People in my life – Mallory

Mallory is my little sister. She is one of my best friends. She exemplifies one of the hardest fought relationships in my life.

Me at two and a half, Mallory at 6 months or so.

Mallory and I were built-in buddies simply because of our closeness in age. But we were very contrary to each other growing up. Make no mistake, we always had each others backs (her more than me as she’s always been a stronger, more fierce person than I am) and we always comforted each other. I remember times in high school when we could barely form a civil sentence towards each other but the minute one of us was sick or sad, we’d cuddle up together and just be there – silently.

We spent a month traveling together in Belize in our early twenties and damn near killed each other by the end of it. Nevertheless, that month with her and the memories we made are some of my most cherished. At that time in our lives, Mallory and I experienced extremes in our relationship all the time – extreme anger and irritation, extreme laughter and joy, there was little in between. Now it’s almost always laughter and joy with a little irritation thrown in now and again just to keep things in check. I mean, no relationship is perfect!

When my sister was close to having her son she asked me if I would be there at her home birth. I was absolutely shocked that she asked me and not one of her close female friends. More than shocked, I was honored. Being there at that birth changed our entire relationship. And it changed her, as motherhood is wont to do.

Since Ayuba’s birth,  my sister has become one of my best friends and one of the people in my life I cherish the most. We’ve seen each other through some very difficult things over the course of our 2012lives. The foundation of our relationship was laid the moment she was born, but it’s just becoming more and more solid.

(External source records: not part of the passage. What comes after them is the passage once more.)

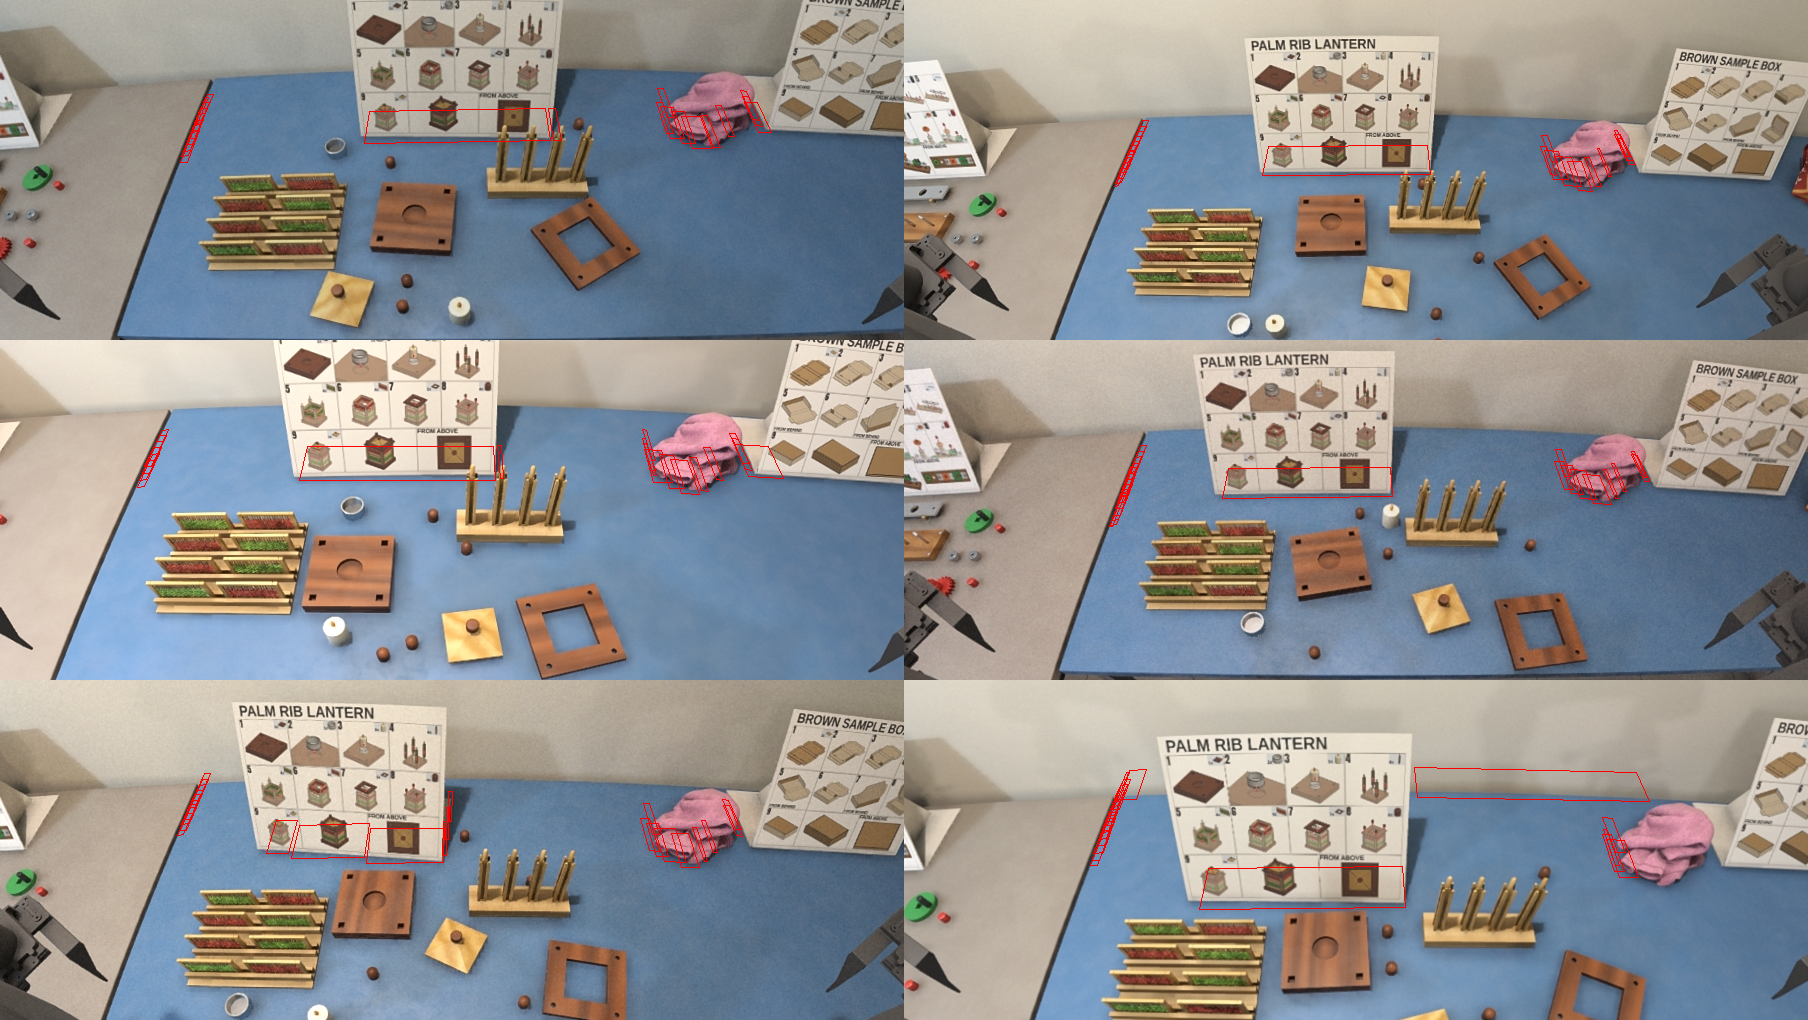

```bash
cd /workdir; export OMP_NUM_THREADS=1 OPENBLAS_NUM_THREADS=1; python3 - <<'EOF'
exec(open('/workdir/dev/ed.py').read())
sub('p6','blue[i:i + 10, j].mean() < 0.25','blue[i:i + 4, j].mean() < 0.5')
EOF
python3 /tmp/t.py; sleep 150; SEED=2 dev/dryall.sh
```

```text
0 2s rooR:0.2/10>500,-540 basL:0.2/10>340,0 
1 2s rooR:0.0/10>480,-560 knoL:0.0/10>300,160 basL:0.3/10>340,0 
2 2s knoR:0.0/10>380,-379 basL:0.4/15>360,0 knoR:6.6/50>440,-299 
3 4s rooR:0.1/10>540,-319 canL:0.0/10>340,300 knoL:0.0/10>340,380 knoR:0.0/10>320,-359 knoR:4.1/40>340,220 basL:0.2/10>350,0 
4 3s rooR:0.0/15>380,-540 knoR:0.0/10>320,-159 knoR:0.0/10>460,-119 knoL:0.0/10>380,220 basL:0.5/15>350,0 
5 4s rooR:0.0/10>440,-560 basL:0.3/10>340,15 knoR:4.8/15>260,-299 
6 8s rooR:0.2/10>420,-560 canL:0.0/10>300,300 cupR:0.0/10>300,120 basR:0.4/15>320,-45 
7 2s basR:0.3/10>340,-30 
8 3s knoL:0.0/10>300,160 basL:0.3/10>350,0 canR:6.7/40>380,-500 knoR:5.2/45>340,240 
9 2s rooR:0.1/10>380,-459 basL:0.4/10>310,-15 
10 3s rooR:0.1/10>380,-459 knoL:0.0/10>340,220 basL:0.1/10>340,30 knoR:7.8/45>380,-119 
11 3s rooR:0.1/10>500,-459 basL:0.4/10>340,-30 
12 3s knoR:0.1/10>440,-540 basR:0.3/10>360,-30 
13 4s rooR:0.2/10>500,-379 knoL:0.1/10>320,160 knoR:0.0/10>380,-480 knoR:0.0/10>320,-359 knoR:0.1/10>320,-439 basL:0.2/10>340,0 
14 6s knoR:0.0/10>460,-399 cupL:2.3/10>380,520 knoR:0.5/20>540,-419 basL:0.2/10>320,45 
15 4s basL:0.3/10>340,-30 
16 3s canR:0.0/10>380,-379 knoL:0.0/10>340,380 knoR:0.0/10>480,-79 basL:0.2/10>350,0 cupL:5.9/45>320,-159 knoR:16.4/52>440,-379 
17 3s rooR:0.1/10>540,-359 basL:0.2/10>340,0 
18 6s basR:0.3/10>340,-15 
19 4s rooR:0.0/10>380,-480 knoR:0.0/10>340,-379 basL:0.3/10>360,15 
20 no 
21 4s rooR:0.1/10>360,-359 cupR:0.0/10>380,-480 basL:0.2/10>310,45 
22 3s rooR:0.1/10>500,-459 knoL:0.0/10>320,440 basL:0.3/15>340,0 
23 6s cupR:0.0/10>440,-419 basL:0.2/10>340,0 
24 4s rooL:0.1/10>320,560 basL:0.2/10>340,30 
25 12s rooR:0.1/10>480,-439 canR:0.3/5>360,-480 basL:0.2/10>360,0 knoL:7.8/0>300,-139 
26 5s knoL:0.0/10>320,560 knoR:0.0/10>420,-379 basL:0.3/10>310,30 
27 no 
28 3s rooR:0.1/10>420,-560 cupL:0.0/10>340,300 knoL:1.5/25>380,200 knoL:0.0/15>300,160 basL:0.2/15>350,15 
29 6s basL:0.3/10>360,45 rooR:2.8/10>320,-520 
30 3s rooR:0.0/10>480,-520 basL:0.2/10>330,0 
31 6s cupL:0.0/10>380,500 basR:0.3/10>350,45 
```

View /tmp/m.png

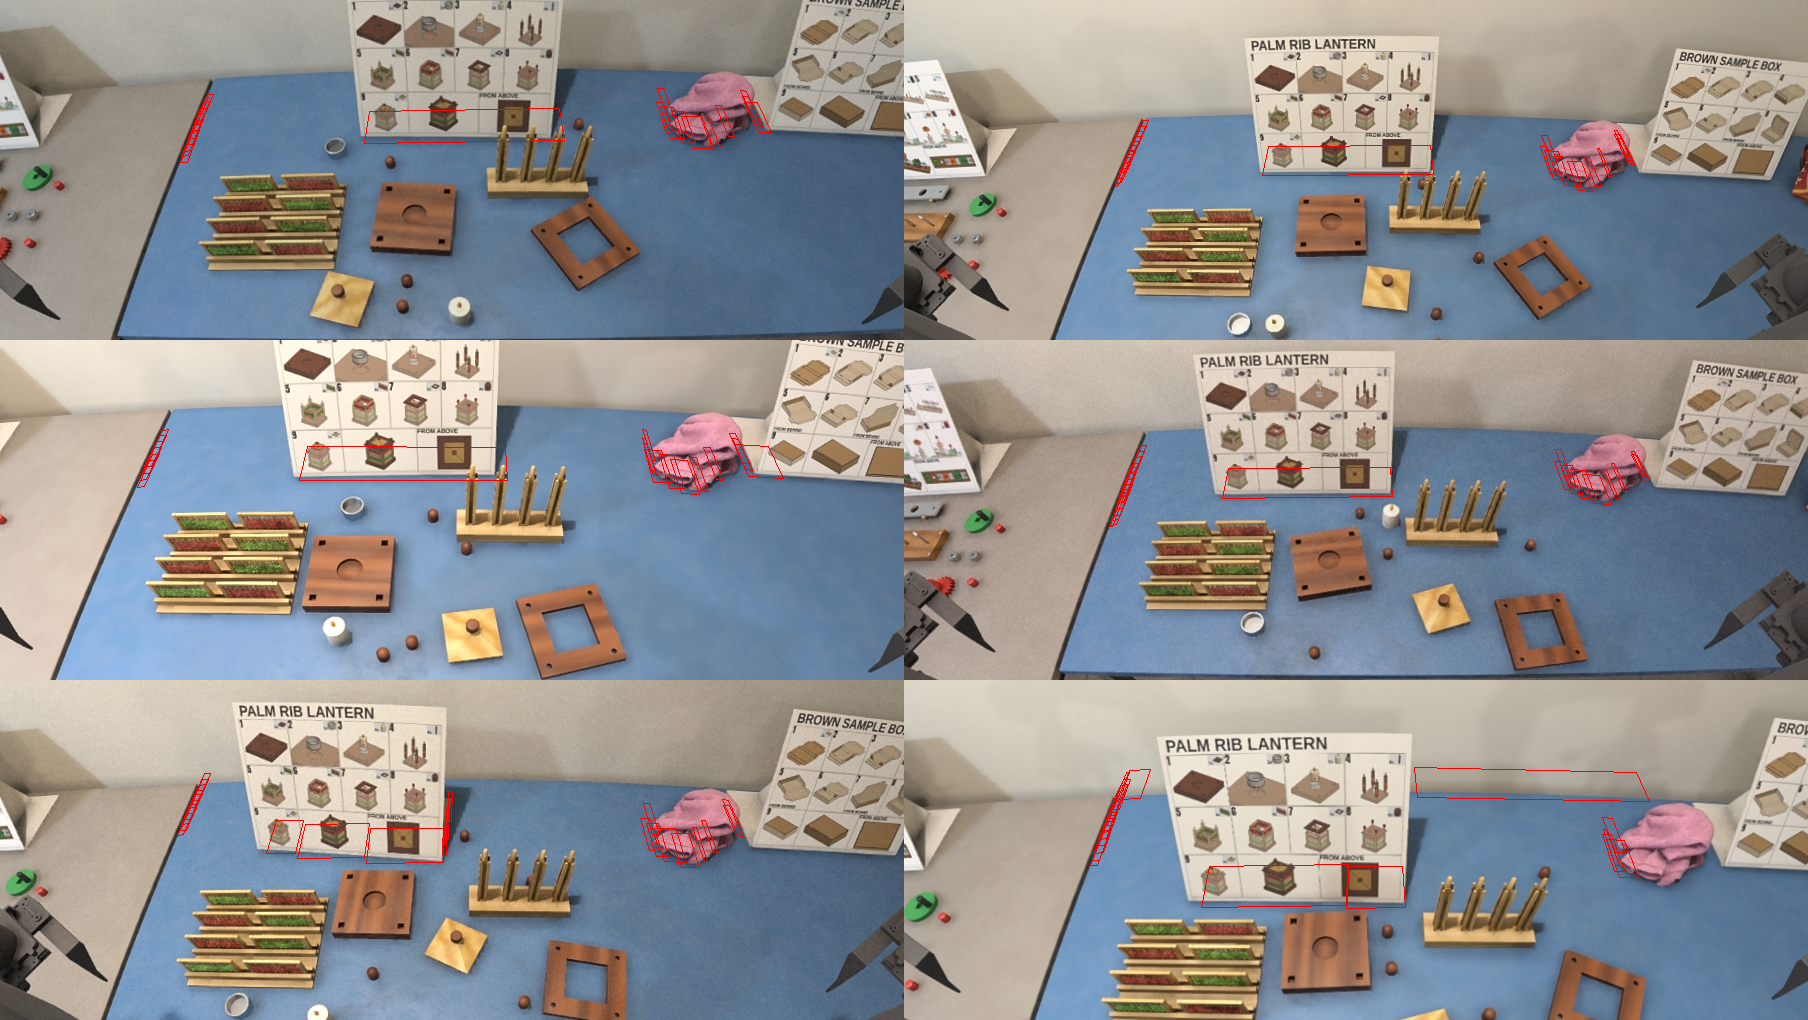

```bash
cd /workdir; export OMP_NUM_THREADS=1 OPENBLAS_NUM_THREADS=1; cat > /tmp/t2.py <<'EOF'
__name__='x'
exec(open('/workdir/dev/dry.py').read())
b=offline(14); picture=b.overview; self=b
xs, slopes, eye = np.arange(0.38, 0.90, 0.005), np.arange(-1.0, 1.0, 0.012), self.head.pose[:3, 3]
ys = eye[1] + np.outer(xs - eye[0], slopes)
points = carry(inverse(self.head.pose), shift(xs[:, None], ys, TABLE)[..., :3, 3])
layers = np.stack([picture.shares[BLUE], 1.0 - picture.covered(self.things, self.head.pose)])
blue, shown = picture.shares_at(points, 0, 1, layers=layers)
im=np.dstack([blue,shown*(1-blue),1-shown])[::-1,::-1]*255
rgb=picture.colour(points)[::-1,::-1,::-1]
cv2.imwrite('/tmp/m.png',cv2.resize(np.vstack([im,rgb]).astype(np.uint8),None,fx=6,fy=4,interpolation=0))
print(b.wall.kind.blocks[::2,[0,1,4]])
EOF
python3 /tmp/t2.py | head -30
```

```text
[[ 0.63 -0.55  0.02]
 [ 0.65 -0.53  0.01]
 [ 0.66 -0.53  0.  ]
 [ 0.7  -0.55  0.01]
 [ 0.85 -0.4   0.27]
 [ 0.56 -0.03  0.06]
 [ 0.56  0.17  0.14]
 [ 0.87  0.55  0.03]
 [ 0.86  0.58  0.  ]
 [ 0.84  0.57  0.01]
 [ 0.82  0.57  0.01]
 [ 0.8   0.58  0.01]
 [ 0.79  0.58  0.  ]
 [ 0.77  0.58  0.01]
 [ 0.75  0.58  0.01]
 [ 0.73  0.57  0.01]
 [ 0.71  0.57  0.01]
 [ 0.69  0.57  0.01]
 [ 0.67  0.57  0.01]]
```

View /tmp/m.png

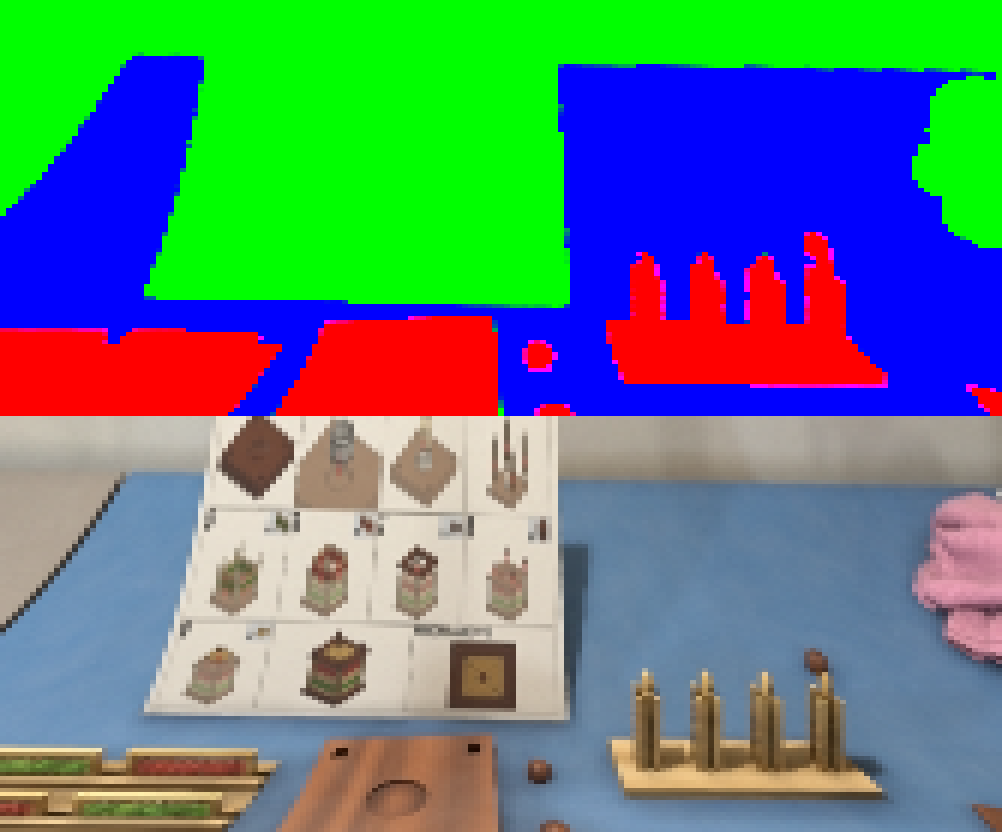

I have this reoccurring dream where I’m an old lady. I’m talking ancient. And I’m sitting on a porch surveying what’s in front of me. Sometimes it’s a beach, sometimes the mountains, sometimes it’s hazy and I can’t make out the scene. But the constant is Mallory next to me – the woman who knows me in a way so many can’t ever and there’s a sense of peace in those dreams. At that point in our lives, no one will have known me longer. No one else will have been there through it all. I am so incredibly fortunate to have a person like that in my life.